In an earlier post, I commented on the U.S. Department of Health and Human Services (HHS) interim final rule adopting electronic funds transfer (EFT) standards, which was released in January 2012. In the post, I outlined the following changes needed in order for the new rule to truly improve efficiency and deliver cost savings for health care payers and their provider networks:
1. Add a Trace Number Requirement
The rule should require that the EFT and the electronic remittance advice (ERA) have a trace number. By including a trace number, payers can deliver ERA/EFT efficiently and providers can re-associate the ERA/EFT and reconcile their payments efficiently.
2. Remove the CTX File
The CTX file should not be included in the rule as a method for payer-to-provider EFT payments because the file creates high costs and data processing risks. The rule should mandate that payers use only the CCD+ file to deliver EFT payments.
Well, as they say, “If you don’t ask the question, the answer is always ‘no.’”
On Aug. 10, HHS released a new version of the interim final rule with updates, including the changes noted above. I’m thrilled to see that these changes were made, which align with the CAQH CORE Operating Rules, because now the rule can truly improve administrative efficiency for payers and providers.

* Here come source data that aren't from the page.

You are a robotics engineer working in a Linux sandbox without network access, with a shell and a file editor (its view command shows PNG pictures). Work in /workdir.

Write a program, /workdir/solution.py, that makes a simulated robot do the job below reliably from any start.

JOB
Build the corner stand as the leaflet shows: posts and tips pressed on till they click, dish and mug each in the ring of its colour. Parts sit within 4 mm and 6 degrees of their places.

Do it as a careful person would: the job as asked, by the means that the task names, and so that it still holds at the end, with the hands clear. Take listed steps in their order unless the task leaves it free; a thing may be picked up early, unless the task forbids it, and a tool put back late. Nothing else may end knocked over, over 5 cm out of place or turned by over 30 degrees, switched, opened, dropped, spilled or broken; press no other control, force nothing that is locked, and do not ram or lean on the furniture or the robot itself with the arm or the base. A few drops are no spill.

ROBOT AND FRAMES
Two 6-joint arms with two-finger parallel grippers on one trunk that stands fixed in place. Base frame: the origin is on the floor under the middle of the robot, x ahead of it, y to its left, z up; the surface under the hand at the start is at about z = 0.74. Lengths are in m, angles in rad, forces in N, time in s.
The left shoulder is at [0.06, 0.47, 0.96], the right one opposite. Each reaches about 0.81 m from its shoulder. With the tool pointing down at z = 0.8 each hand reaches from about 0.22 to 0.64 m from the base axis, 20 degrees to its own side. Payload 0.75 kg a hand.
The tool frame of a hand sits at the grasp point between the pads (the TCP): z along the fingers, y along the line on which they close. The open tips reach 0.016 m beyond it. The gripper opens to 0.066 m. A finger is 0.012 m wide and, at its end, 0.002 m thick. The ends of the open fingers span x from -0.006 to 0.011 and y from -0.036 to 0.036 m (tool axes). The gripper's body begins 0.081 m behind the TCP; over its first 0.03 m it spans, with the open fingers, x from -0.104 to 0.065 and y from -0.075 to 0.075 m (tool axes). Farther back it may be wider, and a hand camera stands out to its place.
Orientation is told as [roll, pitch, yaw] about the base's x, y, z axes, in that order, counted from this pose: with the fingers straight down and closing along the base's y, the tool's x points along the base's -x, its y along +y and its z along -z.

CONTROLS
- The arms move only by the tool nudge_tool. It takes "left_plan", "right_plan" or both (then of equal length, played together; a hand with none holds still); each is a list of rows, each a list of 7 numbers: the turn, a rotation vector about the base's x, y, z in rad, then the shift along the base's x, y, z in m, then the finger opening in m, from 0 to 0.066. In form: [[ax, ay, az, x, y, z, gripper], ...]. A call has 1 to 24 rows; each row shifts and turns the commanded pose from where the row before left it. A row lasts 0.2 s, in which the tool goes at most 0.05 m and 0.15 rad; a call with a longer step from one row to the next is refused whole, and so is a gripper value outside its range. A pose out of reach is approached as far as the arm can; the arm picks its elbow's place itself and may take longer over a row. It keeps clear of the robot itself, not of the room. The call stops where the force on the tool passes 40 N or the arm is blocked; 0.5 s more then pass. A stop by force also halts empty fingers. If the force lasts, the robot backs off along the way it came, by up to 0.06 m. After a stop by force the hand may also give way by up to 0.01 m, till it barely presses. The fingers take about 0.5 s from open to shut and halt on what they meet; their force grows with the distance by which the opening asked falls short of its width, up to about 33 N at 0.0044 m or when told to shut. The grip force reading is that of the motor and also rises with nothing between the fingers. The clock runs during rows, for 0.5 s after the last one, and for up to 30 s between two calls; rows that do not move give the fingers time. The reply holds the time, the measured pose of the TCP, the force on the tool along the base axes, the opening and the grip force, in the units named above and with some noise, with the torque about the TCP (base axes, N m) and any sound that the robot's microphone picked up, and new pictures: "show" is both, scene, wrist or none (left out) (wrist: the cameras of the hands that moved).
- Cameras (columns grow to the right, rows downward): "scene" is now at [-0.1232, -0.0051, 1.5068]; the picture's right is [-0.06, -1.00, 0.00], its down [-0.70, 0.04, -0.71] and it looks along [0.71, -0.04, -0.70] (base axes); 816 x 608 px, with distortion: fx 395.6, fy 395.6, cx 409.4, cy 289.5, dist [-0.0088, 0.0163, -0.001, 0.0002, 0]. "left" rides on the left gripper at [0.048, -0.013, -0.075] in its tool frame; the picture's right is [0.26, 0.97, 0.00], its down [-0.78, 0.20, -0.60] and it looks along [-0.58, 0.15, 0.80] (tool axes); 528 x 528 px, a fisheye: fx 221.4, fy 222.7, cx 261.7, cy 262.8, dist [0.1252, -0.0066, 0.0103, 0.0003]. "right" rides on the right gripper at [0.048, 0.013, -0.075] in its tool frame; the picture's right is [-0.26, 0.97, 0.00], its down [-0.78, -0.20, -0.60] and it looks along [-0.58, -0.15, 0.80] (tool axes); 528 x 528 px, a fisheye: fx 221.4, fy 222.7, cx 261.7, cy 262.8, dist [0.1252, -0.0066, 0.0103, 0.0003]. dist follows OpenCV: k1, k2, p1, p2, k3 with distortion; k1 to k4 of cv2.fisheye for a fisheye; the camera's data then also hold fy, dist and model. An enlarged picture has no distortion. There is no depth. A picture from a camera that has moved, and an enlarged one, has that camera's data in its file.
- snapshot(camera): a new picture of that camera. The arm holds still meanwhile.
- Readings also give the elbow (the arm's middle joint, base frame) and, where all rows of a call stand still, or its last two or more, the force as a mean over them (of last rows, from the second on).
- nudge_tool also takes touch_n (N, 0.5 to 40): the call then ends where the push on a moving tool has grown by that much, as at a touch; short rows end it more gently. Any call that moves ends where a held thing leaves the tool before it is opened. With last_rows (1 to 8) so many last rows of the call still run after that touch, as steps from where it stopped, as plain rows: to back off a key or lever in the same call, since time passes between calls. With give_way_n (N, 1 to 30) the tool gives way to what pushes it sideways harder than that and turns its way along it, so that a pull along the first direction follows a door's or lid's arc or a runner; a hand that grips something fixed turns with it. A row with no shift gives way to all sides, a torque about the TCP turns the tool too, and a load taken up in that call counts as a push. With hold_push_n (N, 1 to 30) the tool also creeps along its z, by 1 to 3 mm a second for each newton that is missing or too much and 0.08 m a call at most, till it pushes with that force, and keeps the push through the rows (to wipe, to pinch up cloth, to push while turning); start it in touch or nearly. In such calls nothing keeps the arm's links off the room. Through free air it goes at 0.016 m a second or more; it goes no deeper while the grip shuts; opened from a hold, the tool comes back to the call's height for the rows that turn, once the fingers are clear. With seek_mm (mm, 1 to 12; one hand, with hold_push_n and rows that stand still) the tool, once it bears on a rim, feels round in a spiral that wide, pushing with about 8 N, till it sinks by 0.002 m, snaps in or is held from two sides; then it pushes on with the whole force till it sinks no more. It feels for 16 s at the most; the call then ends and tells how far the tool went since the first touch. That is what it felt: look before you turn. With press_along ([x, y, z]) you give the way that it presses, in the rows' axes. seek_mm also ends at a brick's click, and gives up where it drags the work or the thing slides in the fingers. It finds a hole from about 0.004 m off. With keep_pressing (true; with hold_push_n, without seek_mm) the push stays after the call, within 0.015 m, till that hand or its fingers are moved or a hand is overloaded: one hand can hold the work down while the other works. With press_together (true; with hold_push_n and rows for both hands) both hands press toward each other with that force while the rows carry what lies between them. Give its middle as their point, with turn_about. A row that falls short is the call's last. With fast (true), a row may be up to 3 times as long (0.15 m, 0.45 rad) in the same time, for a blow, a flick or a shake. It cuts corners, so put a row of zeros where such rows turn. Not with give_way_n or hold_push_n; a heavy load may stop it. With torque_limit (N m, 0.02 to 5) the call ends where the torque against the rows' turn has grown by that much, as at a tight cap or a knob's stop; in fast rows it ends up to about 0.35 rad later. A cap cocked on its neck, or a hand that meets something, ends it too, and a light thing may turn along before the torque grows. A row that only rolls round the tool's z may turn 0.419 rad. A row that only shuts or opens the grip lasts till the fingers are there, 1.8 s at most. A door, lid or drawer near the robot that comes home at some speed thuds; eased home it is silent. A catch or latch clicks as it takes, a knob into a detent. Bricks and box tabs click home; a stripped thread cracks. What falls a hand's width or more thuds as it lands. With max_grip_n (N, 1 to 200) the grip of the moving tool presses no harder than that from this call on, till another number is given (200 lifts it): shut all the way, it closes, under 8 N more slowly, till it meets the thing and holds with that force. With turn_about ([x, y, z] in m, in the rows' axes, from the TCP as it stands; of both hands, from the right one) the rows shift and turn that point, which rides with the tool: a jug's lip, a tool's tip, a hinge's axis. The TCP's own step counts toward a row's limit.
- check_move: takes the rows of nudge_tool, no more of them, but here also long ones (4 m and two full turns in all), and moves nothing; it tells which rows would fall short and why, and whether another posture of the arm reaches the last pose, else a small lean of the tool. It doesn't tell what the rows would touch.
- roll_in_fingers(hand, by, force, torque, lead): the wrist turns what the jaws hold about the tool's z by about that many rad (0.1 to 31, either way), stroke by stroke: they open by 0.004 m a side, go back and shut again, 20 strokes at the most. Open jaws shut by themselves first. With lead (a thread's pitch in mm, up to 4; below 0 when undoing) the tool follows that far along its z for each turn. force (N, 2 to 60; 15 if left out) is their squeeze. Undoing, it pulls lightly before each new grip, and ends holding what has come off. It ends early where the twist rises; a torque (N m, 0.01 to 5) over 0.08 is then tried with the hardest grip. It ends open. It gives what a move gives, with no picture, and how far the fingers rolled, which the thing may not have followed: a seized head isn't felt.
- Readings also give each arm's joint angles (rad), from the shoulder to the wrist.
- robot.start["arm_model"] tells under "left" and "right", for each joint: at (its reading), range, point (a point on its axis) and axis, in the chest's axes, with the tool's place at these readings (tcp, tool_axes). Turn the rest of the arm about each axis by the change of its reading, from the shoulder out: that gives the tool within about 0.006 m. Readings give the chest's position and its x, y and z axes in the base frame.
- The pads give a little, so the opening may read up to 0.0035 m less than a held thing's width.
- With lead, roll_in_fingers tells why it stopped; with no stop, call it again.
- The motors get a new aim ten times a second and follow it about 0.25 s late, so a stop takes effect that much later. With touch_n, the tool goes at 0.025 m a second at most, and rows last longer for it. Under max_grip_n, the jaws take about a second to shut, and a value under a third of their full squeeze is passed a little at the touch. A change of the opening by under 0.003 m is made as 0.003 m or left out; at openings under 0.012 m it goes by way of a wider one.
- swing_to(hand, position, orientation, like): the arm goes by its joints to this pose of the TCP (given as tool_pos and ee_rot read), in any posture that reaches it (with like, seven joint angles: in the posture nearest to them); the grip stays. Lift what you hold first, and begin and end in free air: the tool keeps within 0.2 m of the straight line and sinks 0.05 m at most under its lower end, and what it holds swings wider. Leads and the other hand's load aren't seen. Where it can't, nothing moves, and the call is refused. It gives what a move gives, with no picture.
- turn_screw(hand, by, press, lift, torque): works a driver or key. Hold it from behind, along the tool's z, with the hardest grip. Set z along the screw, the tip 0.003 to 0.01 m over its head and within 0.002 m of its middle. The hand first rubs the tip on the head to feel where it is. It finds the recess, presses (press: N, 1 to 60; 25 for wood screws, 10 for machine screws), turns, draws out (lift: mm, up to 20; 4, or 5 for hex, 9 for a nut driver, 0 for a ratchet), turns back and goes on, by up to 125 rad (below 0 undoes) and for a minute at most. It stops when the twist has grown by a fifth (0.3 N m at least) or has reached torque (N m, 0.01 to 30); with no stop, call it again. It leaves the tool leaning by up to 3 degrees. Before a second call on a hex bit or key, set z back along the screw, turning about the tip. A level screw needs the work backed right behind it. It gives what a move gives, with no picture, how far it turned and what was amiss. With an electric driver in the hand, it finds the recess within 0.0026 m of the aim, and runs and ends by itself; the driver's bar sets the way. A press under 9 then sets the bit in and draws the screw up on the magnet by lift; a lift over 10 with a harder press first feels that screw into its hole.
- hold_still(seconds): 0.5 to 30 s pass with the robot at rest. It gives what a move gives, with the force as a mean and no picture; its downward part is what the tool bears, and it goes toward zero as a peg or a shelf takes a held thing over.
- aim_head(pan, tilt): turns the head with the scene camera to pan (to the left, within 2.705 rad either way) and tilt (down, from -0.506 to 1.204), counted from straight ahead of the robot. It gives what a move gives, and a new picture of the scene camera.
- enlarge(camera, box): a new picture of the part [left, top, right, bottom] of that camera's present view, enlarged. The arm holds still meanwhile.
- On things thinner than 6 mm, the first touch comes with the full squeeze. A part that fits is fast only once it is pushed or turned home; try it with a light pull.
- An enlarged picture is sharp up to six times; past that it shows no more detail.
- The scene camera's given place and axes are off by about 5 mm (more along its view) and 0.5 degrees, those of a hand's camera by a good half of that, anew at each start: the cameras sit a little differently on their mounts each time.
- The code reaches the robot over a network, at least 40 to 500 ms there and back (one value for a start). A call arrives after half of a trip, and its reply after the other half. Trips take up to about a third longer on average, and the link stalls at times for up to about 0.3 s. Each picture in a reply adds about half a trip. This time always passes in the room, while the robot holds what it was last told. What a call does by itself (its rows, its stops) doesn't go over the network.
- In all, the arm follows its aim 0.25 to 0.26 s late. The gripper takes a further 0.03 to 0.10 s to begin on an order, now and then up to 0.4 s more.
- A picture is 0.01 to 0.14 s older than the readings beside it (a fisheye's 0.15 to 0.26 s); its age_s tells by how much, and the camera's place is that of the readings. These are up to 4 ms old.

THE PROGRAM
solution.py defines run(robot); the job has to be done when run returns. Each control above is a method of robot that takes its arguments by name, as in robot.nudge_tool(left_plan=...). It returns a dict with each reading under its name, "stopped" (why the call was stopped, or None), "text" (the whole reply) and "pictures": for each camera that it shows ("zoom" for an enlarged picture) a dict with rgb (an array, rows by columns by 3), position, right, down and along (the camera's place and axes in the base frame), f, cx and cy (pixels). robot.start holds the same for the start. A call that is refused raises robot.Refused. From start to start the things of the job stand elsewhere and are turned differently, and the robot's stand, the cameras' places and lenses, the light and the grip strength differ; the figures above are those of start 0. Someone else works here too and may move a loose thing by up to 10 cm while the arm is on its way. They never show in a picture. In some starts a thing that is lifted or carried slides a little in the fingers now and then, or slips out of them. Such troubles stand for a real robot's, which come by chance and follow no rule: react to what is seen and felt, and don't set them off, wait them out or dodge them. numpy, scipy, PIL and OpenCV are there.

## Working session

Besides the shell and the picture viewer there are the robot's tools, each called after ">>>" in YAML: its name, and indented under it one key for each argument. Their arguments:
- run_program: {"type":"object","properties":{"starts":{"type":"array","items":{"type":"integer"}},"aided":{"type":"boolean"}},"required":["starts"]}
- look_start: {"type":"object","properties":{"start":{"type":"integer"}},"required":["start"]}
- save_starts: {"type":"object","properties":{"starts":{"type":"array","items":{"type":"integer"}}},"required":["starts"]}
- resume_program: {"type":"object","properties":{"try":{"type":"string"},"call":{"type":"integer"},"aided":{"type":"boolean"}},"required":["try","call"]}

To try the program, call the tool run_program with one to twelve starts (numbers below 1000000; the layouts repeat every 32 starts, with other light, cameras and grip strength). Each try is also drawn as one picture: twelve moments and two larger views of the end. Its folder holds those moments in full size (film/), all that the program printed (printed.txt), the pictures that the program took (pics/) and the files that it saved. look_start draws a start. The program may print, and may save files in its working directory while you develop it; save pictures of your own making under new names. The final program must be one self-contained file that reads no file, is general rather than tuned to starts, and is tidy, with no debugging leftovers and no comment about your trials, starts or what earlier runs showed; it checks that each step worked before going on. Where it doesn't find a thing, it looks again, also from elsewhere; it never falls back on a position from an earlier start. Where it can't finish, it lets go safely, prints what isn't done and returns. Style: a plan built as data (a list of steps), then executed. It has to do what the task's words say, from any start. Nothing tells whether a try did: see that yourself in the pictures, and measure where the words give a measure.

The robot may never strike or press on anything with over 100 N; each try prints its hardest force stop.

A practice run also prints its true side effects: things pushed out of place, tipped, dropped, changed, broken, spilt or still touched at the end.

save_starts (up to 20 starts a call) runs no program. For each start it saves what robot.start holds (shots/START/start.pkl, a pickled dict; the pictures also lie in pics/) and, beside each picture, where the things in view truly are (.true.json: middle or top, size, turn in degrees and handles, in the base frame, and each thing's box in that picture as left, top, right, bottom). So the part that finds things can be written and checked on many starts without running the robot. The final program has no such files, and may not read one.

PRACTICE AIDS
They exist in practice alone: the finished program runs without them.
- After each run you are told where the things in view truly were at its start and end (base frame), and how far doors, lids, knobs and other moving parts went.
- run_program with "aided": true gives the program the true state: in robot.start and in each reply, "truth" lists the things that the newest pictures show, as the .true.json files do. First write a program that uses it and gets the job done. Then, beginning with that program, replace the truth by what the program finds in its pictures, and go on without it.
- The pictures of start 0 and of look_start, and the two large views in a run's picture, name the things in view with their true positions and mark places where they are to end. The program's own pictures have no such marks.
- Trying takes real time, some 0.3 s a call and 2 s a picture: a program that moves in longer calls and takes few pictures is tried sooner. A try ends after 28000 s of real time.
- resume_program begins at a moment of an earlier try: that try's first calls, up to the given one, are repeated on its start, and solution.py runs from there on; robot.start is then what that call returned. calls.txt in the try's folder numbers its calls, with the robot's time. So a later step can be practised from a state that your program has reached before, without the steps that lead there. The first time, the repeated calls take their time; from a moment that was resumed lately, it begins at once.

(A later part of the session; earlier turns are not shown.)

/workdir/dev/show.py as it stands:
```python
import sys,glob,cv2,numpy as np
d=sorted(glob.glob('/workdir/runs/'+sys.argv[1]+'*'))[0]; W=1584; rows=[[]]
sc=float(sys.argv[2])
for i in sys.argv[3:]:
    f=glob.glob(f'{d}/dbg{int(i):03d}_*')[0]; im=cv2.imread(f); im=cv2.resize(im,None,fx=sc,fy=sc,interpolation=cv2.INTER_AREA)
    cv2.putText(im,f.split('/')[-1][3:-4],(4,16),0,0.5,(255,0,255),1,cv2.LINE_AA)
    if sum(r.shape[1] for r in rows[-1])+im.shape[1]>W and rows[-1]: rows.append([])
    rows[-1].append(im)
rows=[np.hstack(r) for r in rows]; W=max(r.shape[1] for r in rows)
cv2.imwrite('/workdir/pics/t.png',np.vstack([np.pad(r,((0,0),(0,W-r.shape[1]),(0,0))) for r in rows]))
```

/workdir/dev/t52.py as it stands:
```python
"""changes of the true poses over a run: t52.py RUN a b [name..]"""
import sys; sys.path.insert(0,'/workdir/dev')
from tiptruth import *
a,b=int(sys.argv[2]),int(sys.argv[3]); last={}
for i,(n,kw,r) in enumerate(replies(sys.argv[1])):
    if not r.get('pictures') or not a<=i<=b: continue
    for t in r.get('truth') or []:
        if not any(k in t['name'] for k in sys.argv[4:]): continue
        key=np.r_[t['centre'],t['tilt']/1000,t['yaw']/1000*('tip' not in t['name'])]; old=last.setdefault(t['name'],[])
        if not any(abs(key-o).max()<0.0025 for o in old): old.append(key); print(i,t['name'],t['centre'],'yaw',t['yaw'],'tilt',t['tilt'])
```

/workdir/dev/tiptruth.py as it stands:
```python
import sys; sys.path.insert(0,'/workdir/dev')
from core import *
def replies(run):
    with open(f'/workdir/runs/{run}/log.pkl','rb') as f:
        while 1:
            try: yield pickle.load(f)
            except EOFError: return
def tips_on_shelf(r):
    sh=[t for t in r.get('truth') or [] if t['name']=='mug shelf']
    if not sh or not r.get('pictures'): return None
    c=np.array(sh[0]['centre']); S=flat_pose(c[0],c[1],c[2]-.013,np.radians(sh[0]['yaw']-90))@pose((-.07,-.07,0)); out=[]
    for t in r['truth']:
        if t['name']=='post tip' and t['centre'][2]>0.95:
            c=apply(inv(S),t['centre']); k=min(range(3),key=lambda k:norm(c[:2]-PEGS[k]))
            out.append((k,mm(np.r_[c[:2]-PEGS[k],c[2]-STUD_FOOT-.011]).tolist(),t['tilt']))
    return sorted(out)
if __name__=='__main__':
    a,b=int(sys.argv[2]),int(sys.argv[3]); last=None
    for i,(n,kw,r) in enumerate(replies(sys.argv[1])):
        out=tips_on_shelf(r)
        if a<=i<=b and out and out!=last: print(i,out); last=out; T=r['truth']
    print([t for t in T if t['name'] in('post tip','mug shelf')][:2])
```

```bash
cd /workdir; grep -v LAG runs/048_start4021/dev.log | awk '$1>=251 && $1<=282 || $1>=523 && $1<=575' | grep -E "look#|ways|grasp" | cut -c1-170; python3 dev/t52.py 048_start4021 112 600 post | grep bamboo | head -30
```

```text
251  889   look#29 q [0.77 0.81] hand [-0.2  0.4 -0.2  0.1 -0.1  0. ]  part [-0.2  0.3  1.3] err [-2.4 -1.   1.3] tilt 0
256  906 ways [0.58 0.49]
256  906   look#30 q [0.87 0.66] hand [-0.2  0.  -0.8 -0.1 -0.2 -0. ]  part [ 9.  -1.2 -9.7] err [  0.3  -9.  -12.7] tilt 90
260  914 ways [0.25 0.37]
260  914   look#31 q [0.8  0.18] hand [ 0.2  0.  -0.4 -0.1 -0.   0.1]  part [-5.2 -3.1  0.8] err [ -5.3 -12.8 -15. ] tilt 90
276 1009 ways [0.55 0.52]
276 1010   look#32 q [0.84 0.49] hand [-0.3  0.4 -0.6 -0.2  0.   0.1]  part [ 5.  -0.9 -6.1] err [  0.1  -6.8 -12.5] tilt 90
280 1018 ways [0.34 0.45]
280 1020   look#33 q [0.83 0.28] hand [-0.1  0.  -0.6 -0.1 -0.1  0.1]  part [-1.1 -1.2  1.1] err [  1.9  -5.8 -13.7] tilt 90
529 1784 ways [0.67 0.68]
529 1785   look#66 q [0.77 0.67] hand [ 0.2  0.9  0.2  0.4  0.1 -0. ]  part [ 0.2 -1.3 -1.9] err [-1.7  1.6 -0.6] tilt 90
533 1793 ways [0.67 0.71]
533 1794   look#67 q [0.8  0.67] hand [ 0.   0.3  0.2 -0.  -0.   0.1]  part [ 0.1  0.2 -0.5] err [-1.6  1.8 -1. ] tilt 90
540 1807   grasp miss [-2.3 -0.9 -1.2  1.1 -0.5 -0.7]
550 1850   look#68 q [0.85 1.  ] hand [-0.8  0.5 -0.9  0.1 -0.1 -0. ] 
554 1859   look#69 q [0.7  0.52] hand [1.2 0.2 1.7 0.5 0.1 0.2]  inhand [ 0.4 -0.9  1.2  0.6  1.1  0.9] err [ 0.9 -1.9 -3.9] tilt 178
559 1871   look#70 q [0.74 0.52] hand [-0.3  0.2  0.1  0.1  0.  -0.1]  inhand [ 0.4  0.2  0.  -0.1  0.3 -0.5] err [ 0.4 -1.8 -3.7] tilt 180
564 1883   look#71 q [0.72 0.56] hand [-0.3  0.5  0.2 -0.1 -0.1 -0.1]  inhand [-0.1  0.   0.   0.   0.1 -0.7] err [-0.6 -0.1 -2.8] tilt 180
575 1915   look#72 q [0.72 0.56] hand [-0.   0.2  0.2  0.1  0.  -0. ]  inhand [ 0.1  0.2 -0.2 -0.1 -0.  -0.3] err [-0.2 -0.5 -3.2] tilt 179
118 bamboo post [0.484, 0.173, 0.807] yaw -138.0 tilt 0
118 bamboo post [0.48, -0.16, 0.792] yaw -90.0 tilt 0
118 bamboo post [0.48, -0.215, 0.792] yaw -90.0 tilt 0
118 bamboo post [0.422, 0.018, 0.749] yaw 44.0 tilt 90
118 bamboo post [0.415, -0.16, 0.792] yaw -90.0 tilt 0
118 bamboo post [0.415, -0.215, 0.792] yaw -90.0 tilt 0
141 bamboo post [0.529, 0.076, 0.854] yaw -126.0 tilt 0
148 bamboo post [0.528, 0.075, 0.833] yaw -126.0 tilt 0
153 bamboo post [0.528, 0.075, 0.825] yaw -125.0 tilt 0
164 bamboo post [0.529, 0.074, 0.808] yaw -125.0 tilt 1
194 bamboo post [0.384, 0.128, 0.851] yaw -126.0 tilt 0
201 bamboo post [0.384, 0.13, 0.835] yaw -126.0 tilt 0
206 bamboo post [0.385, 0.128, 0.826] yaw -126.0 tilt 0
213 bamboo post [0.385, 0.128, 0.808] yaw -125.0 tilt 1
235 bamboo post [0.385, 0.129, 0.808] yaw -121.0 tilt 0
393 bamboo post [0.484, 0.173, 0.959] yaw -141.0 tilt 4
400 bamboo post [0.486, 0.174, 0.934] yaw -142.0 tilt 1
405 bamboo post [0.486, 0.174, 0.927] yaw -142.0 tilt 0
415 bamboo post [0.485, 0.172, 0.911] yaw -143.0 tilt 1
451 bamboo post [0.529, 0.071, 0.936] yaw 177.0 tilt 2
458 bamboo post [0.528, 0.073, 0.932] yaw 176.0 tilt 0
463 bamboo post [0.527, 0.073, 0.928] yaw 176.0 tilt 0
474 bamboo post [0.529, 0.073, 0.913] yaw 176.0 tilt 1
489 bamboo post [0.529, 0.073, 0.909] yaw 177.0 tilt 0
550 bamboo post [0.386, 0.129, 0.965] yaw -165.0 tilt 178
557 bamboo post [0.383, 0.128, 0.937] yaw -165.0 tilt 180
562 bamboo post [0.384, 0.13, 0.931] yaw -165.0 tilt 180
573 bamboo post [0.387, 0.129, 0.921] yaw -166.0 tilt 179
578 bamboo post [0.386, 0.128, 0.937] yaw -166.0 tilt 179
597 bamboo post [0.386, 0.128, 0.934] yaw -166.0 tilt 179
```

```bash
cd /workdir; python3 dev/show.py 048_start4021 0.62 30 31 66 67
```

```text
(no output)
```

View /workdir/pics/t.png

With the requirements for the CCD+ file and trace number included in the rule, both payers and providers are better positioned to reduce their administrative costs. Here’s what the new rule means for you:
For Healthcare Payers
Reduce Costs to Meet Medical Loss Ratio (MLR) Mandate:
The rule mandates that payers delivering EFT payments to providers must use the CCD+ file format. This allows payers to efficiently and securely include the trace number, which enables providers to re-associate the ERA with the EFT and reconcile their payments efficiently.